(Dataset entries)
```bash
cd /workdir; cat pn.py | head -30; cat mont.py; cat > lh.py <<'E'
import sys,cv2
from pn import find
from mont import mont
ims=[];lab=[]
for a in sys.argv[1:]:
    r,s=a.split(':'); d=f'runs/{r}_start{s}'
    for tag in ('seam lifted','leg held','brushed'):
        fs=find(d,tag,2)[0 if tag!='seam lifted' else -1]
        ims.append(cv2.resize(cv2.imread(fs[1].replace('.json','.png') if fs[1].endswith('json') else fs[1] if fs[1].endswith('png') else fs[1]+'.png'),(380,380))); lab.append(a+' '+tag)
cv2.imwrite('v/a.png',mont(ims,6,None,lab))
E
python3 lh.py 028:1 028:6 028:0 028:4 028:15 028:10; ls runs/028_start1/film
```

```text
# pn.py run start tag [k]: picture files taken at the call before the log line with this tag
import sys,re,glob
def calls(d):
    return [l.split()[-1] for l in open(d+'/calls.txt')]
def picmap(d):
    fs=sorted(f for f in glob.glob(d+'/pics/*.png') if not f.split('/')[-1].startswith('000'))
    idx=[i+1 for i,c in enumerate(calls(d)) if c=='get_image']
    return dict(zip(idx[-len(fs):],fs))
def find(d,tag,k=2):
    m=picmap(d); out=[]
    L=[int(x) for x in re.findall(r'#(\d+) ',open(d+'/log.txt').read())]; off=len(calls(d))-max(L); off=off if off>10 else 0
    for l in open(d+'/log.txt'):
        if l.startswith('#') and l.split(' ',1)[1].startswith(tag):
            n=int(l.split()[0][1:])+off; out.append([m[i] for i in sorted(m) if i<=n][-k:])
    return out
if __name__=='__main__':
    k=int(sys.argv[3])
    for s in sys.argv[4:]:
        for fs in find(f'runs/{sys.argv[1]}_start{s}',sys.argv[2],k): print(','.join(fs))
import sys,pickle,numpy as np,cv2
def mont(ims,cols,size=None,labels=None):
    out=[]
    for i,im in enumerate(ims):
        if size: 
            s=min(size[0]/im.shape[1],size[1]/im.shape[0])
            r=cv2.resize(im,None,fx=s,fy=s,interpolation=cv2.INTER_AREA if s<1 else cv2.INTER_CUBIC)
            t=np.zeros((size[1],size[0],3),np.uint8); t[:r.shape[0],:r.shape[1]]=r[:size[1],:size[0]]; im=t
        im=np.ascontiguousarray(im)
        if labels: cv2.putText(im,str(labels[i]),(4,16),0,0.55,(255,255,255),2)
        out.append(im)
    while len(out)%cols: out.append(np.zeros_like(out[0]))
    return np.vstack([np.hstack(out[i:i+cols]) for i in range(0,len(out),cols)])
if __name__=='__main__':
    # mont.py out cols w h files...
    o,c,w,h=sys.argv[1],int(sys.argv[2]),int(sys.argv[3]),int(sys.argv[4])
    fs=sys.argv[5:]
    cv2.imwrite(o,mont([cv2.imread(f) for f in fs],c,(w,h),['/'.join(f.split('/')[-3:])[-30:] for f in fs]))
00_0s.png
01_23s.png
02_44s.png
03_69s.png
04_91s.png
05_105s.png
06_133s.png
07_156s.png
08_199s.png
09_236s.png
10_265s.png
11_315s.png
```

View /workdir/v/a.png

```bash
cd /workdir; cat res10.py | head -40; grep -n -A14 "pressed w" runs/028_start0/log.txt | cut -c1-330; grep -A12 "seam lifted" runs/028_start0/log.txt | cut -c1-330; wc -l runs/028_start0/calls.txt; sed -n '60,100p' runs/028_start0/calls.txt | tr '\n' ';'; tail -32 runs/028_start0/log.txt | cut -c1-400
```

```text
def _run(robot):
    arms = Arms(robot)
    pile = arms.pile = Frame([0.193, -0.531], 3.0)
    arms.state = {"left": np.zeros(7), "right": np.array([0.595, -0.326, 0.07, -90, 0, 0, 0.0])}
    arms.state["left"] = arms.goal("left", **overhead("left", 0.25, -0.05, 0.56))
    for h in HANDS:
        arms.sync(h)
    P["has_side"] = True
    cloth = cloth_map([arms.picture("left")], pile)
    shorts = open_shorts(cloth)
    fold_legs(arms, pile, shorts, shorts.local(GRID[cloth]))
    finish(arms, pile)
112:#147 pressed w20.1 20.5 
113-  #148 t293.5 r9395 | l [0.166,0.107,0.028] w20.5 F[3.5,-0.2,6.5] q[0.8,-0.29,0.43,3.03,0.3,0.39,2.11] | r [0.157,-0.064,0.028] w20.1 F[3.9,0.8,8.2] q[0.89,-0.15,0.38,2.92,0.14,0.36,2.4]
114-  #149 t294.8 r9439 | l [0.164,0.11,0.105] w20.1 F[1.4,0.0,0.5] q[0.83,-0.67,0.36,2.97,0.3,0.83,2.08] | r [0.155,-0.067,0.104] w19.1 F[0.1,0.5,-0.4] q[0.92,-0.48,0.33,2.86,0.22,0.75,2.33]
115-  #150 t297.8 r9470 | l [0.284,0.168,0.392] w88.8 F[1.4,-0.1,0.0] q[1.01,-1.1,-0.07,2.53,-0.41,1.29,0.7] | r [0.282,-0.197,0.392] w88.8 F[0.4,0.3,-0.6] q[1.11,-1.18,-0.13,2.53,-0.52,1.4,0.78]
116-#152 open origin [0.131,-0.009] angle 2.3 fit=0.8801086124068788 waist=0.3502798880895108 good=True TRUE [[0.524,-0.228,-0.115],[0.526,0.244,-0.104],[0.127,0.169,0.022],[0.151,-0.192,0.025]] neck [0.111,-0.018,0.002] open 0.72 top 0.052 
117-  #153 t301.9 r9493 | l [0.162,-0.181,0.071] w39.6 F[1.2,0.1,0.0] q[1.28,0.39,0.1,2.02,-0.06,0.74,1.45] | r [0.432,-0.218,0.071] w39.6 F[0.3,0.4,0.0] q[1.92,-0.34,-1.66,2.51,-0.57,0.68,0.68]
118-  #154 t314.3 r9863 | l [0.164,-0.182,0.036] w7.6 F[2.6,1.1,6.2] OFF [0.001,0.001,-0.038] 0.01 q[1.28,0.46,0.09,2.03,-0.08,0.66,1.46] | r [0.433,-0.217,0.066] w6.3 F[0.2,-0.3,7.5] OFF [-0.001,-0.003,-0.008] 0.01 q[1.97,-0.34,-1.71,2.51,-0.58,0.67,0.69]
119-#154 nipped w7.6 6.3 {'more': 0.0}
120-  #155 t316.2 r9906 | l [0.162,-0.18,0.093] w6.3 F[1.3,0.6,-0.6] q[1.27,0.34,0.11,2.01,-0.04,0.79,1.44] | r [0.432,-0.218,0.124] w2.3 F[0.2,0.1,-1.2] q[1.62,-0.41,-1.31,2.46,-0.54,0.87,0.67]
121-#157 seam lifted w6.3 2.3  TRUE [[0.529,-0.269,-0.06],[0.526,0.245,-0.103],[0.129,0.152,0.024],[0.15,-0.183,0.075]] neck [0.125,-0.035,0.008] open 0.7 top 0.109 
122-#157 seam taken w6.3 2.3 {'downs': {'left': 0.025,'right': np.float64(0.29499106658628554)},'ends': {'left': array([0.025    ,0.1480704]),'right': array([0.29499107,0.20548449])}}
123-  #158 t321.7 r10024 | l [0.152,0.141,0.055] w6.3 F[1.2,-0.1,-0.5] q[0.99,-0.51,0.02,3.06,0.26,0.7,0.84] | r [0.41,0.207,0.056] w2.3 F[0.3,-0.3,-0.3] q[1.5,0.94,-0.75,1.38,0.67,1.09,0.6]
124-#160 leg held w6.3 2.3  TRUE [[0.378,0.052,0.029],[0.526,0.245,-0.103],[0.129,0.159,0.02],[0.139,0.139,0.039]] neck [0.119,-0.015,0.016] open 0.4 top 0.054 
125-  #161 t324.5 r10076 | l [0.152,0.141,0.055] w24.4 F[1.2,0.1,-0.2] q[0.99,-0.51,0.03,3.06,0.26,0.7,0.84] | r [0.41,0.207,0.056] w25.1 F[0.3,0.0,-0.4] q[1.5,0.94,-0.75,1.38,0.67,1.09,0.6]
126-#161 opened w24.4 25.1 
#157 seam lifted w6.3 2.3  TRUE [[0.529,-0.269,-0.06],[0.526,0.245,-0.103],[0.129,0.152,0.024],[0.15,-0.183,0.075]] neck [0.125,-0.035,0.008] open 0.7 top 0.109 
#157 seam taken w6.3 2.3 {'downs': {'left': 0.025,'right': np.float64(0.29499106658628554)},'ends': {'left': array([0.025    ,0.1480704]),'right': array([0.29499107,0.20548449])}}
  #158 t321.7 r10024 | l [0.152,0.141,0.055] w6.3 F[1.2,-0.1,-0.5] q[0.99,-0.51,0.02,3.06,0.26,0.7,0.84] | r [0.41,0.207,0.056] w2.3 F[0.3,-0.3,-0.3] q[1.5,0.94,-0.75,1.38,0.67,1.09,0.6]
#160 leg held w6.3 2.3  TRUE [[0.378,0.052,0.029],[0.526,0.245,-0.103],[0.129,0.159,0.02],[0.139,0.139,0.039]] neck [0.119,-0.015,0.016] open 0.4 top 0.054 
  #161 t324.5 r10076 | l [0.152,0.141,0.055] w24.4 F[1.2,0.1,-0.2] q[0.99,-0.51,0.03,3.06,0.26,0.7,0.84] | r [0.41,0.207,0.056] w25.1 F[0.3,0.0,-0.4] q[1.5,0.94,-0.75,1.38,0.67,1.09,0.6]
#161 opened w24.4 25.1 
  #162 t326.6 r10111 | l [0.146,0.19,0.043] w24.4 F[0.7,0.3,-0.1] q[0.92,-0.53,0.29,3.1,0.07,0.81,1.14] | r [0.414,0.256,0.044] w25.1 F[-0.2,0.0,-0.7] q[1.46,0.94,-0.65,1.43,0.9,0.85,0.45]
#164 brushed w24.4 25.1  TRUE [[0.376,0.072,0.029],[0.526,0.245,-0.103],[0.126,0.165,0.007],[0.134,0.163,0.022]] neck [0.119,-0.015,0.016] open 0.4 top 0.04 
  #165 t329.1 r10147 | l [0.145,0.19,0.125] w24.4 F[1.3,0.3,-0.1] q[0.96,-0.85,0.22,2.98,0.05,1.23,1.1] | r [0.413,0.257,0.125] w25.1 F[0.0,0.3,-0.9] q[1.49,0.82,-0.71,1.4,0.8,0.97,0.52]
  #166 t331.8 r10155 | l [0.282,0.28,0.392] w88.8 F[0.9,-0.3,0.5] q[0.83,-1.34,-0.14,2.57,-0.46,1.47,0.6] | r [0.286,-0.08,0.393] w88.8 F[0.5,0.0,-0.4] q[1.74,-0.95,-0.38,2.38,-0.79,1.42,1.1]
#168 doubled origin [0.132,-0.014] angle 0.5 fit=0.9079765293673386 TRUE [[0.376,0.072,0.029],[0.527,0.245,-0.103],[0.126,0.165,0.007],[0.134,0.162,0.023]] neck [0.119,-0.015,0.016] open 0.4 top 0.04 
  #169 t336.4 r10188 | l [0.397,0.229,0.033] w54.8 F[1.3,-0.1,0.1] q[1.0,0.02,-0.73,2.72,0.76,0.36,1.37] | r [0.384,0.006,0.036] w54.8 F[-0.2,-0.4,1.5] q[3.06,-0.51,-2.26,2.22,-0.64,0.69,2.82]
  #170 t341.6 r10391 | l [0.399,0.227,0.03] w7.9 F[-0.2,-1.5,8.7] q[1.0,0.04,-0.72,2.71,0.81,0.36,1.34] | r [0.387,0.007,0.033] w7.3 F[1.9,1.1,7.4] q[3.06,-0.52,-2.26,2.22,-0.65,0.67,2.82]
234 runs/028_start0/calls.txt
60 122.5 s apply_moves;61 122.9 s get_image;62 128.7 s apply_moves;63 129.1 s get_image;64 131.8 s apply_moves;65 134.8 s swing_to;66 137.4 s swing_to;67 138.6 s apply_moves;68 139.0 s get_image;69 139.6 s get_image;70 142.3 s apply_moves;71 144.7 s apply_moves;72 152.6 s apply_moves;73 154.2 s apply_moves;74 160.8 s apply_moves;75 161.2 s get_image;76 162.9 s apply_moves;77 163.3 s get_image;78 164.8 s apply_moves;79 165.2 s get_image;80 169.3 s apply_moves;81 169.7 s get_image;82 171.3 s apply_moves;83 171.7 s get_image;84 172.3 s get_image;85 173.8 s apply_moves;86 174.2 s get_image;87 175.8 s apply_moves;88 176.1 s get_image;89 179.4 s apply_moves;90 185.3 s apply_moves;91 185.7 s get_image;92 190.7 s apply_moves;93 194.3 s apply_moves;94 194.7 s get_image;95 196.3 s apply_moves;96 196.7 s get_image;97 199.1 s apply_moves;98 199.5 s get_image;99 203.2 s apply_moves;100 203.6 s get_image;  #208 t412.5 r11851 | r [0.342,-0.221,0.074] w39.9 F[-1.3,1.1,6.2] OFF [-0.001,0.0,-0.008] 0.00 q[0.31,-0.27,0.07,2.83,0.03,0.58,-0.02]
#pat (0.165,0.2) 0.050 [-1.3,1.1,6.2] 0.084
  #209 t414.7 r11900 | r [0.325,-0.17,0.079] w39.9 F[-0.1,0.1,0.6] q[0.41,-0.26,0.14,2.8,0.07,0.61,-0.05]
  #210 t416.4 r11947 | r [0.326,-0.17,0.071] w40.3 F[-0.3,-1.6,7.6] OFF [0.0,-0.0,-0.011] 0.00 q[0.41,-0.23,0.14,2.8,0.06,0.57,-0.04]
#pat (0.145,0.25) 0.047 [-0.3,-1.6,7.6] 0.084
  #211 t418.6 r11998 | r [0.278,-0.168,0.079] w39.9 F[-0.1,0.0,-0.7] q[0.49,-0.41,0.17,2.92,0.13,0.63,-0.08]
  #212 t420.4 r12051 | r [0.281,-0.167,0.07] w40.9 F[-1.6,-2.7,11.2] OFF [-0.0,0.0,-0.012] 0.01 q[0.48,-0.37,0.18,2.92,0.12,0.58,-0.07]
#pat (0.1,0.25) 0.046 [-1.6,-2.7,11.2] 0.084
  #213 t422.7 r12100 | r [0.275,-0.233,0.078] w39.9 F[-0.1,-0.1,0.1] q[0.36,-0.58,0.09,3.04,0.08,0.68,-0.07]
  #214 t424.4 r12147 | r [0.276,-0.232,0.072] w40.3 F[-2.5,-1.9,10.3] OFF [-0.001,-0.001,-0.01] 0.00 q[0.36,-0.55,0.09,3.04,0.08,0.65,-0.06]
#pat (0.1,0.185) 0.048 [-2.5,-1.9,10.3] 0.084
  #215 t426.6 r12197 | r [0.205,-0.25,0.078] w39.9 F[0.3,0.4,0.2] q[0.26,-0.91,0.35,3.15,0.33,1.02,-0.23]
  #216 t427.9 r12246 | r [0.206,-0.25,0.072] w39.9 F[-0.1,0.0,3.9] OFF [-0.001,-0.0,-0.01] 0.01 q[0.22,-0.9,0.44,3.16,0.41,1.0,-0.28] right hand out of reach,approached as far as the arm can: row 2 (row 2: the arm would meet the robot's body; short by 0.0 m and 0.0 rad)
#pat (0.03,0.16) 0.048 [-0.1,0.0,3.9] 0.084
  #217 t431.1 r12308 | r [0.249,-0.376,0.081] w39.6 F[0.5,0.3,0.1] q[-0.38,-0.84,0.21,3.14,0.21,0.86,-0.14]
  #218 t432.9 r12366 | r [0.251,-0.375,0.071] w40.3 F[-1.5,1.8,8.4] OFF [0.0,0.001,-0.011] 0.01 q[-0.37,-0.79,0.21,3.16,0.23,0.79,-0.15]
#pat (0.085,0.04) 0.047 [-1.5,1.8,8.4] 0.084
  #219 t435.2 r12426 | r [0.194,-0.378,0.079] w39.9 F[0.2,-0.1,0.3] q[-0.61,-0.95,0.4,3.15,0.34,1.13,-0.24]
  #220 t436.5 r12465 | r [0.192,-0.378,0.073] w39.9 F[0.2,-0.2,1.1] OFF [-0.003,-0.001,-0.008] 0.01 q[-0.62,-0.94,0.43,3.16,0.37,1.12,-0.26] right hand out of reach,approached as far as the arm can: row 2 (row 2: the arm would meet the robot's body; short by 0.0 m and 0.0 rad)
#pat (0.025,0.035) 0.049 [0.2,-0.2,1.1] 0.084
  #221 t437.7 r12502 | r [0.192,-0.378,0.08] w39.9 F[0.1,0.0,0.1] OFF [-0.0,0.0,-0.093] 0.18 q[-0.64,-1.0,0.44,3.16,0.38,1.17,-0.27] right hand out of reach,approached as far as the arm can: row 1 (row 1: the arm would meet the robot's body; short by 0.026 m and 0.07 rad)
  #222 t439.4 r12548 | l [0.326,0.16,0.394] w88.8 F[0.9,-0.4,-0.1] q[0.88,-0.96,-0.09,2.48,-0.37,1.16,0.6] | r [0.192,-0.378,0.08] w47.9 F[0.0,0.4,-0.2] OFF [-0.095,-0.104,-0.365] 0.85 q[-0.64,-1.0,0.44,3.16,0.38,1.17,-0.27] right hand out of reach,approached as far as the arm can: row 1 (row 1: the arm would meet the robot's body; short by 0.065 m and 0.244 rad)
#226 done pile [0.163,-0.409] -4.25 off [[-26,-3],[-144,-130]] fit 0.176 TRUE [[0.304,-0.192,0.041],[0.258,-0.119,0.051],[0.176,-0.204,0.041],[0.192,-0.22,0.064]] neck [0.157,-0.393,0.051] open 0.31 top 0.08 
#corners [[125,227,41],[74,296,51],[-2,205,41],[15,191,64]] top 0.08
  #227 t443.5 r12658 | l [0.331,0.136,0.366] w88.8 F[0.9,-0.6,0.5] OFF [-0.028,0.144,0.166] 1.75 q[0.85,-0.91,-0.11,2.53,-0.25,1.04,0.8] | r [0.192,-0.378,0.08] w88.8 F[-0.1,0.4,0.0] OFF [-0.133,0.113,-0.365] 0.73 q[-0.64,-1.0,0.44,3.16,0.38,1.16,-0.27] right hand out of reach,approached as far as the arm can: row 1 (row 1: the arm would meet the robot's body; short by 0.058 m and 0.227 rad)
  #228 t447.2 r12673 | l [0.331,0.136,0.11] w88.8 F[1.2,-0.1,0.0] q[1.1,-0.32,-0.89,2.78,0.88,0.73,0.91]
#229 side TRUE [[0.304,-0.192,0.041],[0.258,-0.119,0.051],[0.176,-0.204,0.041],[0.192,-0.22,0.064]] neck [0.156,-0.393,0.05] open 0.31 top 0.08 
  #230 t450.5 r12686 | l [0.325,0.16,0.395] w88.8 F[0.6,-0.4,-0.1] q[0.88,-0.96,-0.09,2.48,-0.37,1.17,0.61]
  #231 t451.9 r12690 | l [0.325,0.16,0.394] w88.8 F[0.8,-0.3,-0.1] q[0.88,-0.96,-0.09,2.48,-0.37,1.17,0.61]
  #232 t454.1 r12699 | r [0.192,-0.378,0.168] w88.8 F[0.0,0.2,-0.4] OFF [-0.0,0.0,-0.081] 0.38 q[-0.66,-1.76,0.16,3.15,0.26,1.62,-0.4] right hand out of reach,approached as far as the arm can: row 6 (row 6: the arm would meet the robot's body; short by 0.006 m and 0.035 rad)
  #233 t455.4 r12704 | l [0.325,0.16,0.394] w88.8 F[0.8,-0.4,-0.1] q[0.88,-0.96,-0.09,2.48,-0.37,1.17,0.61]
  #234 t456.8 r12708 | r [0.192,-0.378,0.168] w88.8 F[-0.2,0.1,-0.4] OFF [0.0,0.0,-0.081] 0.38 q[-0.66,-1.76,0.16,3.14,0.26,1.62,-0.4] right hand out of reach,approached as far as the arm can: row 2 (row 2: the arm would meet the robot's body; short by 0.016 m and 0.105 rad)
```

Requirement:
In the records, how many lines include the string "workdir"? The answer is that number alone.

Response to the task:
3